American playwright and screenwriter (born 1938)

John Guare (/ɡɛr/ GERR; born February 5, 1938) is an American playwright and screenwriter. He is best known as the author of The House of Blue Leaves and Six Degrees of Separation.

==Early life==

John Guare was raised in Jackson Heights, Queens. In 1949, his father suffered a heart attack and subsequently moved the family to Ellenville, New York, while he recovered. His father's relatives lived there, making it an idyllic experience for him. Guare did not regularly attend school in Ellenville because the school's daily practices were not in keeping with the recommendations of the Catholic Church, causing his father to suspect the school had communist leanings. Instead of attending school, Guare was assigned home study and took exams intermittently, which allowed him time to go to the movies and see all the hits of the time. This had a lasting influence on Guare and his career.

He attended Georgetown University and the Yale School of Drama, graduating in 1962 with a M.F.A in Playwriting. Under the direction of Georgetown's Donn B. Murphy, his play The Toadstool Boy, about a country singer's quest for fame, won first place in the District of Columbia Recreation Department's One-Act-Play competition. In 1960, the Mask and Bauble presented The Thirties Girl, a musical for which Guare did the book, much of the music and the lyrics, again under Murphy's tutelage. Set in 1920s Hollywood, it deals with the dethronement of a reigning diva by a fresh-faced starlet.

==Career==
Guare's early plays, mostly comic one-acts exhibiting a flair for the absurd, include To Wally Pantoni, We Leave a Credenza, produced at Caffe Cino in 1965 and Muzeeka (1968).

Cop-Out premiered on Broadway at the Cort Theatre on April 7, 1969, and closed on April 12, 1969, as part of two one-act plays, including Home Fires. Cop-Out starred Linda Lavin and Ron Leibman.
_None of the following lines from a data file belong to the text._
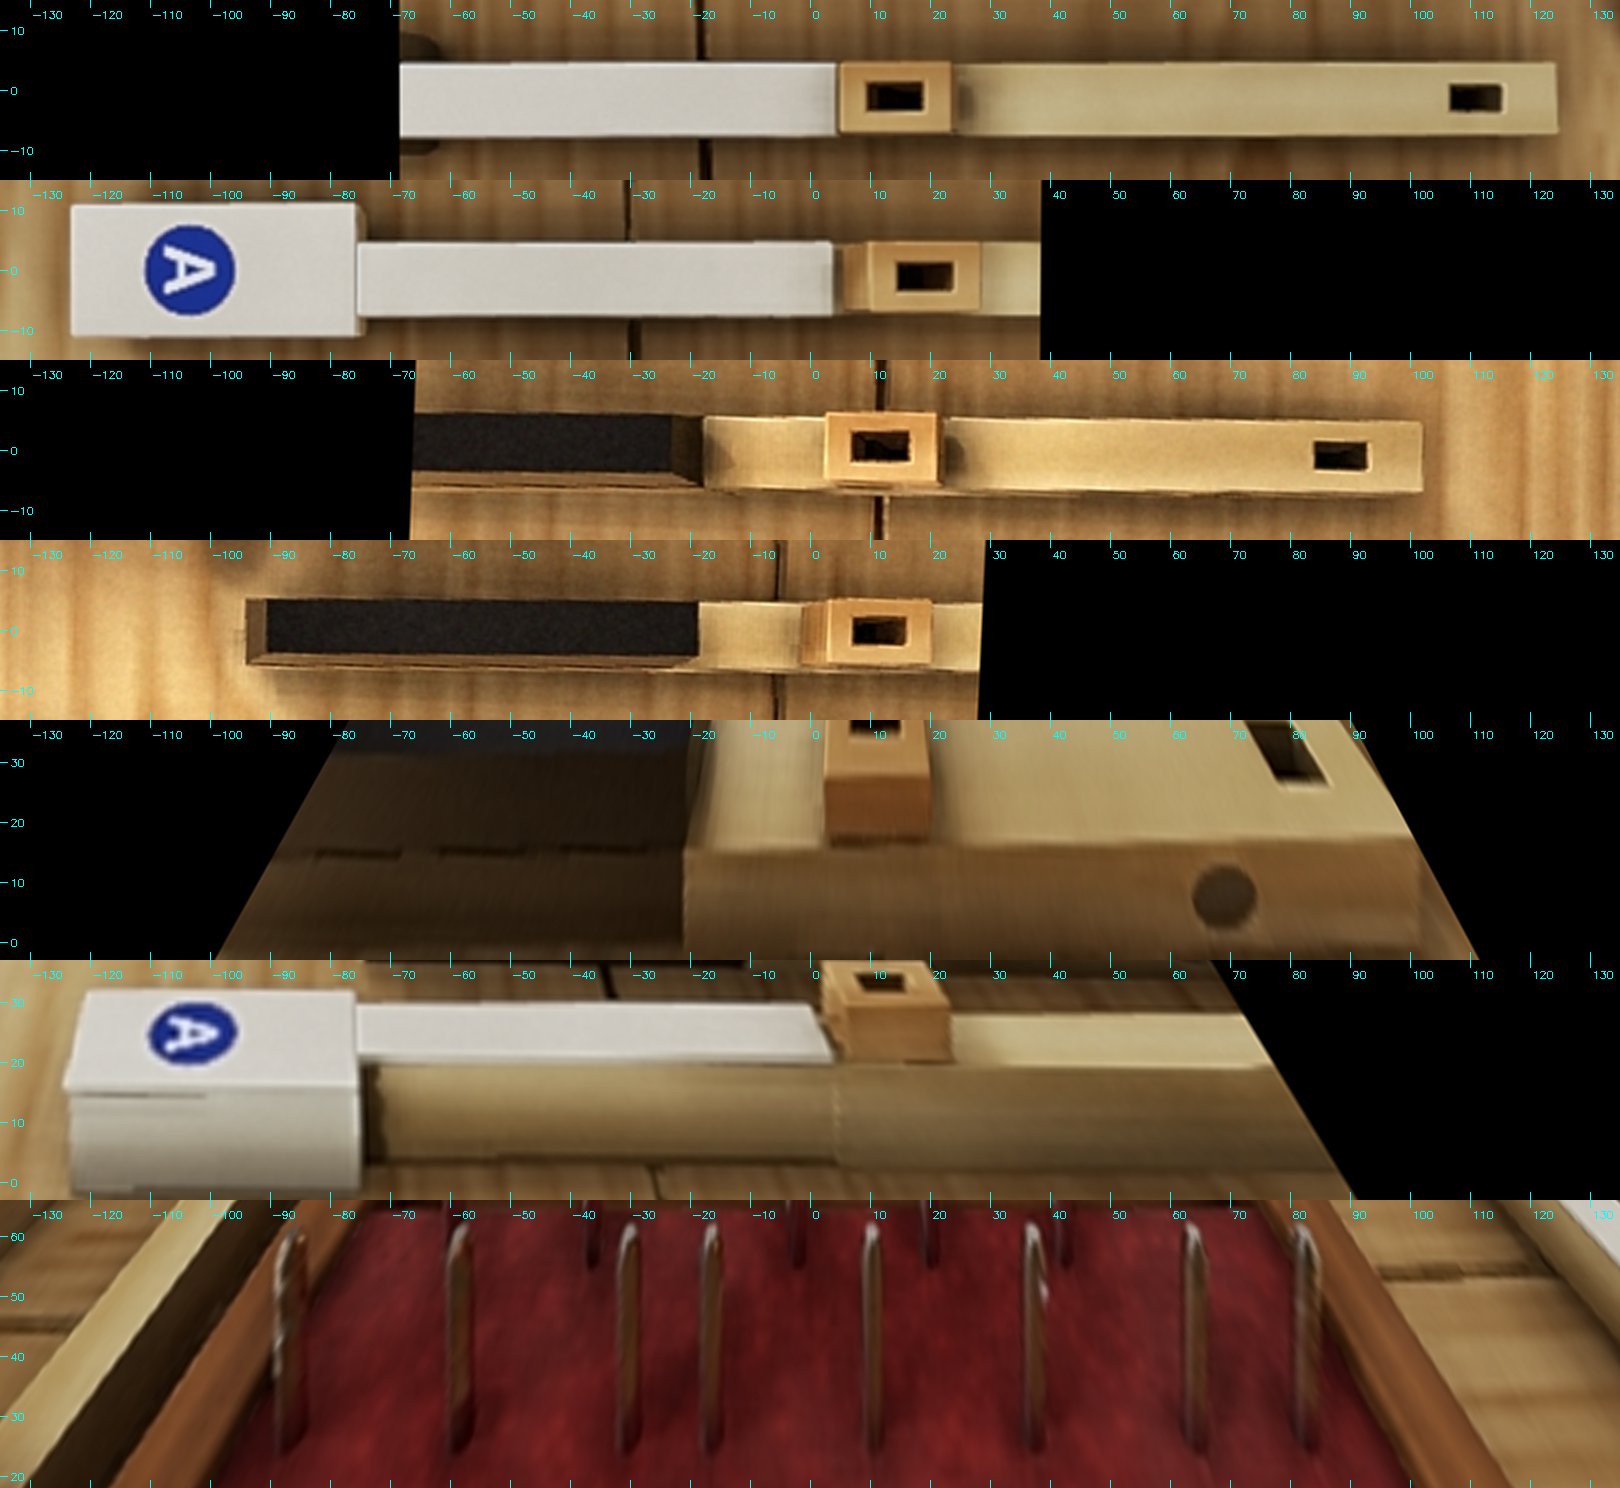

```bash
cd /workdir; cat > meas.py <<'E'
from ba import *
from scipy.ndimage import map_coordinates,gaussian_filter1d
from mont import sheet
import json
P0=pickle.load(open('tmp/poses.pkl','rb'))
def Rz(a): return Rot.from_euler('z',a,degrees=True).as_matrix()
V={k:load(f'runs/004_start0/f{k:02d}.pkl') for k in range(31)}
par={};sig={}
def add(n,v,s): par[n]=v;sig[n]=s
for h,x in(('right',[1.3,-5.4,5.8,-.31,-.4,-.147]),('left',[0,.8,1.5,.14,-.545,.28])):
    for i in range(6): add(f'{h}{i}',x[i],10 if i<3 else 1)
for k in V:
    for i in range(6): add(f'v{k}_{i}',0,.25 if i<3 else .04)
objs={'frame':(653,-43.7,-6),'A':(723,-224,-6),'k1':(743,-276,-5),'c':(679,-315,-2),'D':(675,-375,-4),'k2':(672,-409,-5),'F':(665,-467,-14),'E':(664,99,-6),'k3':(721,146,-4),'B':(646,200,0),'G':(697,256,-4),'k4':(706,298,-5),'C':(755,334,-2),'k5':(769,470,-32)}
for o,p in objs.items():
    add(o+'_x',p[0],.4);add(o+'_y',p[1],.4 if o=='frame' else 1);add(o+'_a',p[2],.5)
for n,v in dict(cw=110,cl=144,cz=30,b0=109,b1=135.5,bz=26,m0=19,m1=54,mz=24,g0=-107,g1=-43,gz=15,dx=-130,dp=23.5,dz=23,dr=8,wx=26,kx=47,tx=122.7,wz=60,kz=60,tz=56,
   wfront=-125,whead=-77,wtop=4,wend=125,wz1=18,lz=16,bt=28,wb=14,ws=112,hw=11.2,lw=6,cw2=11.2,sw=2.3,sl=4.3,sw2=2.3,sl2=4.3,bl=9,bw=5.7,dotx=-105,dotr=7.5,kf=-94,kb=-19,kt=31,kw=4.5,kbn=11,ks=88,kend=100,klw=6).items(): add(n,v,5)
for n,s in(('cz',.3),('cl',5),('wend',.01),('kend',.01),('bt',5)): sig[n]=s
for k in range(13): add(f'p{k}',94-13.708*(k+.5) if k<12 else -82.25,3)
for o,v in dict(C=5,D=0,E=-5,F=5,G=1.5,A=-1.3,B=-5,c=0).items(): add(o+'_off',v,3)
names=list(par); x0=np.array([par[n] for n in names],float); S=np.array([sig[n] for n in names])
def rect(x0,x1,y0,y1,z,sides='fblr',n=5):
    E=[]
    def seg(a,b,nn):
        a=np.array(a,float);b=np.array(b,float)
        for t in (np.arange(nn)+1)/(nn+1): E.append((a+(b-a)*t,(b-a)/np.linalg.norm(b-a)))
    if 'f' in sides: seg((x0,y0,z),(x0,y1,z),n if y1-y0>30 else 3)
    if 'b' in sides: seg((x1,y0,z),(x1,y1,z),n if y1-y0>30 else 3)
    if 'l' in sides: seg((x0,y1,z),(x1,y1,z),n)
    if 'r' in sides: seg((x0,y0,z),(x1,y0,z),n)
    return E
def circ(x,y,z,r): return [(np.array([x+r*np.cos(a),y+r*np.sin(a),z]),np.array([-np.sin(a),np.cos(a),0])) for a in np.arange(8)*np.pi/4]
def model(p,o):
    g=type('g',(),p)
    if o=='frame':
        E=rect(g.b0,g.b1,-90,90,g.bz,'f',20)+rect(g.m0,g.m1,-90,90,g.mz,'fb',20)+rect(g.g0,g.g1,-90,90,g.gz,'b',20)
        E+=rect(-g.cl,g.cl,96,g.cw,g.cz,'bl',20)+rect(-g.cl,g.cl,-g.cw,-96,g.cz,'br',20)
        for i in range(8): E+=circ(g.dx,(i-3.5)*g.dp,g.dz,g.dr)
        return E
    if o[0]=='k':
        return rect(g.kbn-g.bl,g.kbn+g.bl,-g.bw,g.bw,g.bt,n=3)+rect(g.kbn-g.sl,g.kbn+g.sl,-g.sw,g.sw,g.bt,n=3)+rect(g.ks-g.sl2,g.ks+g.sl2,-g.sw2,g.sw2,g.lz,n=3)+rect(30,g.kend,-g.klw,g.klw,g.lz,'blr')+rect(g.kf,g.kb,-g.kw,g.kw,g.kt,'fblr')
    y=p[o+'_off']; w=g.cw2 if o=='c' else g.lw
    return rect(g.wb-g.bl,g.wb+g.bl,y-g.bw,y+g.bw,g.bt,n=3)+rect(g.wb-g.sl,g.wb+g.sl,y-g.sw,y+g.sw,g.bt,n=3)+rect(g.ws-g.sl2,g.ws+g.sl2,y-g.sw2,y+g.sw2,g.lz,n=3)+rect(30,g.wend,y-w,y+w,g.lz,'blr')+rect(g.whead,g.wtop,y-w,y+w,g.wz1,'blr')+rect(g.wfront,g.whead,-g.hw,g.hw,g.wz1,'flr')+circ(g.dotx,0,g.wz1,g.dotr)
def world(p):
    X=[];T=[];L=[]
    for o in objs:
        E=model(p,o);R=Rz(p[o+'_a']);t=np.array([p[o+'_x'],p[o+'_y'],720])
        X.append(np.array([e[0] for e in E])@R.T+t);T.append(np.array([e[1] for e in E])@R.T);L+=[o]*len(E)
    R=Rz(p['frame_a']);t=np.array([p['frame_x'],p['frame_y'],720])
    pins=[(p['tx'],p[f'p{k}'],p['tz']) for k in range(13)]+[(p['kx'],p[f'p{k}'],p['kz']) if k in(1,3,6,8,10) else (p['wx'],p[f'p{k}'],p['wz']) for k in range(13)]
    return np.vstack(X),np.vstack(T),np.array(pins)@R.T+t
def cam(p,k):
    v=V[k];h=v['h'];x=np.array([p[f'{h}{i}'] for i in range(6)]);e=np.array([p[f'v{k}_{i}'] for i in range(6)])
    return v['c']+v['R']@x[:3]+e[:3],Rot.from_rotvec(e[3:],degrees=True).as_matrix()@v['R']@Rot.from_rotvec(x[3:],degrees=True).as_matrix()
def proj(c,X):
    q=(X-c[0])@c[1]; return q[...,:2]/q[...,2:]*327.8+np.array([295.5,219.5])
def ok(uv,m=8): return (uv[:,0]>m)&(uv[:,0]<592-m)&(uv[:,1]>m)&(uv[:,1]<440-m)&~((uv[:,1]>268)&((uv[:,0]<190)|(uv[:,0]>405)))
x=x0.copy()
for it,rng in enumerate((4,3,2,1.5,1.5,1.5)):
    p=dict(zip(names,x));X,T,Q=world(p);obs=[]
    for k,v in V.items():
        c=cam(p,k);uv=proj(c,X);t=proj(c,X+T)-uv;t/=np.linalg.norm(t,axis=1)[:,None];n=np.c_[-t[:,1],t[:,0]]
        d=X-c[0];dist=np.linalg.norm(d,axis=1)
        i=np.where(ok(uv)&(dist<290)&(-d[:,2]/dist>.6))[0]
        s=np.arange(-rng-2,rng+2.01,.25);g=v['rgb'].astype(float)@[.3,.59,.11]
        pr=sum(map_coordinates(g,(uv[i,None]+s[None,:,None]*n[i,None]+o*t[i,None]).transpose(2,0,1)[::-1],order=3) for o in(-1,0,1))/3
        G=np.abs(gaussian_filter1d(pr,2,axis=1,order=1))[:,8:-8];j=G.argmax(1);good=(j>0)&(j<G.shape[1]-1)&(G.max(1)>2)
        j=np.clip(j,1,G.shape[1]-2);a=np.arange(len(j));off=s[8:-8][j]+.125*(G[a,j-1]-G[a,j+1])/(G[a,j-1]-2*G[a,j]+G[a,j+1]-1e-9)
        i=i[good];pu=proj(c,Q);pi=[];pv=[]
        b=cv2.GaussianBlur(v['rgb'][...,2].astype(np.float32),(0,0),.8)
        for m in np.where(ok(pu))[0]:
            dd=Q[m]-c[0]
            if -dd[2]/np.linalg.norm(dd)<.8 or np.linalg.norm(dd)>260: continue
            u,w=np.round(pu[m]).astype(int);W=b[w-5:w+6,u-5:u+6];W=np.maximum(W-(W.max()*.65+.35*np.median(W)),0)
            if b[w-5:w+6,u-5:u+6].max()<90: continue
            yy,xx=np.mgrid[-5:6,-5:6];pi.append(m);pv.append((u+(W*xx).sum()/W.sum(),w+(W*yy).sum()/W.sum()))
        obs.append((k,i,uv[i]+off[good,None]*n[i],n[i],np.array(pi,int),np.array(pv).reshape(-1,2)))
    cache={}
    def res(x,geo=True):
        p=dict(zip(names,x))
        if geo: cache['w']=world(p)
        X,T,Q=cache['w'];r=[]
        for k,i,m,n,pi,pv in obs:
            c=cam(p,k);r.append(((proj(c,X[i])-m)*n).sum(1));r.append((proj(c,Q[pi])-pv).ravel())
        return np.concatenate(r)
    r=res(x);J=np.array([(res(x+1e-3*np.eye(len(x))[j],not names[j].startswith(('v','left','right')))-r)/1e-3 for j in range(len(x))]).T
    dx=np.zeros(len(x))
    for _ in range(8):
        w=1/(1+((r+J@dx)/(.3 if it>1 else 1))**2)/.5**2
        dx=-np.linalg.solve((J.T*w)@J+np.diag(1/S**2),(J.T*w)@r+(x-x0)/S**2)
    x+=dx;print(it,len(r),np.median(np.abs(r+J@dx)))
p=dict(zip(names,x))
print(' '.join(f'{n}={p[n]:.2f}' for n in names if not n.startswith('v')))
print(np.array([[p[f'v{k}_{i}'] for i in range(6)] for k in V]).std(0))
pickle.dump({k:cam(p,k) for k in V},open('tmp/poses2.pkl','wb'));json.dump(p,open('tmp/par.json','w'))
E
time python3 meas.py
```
The House of Blue Leaves, a domestic black comedy, premiered Off-Broadway in 1971 at the Truck and Warehouse Theatre. It was revived off-Broadway at the Lincoln Center for the Performing Arts in 1986 before transferring to Broadway later in 1986. The play was revived on Broadway in 2011, starring Ben Stiller, whose mother, Anne Meara, had appeared in the 1971 production. According to Marilyn Stasio writing in Variety the play "sets the bar for smart comic lunacy."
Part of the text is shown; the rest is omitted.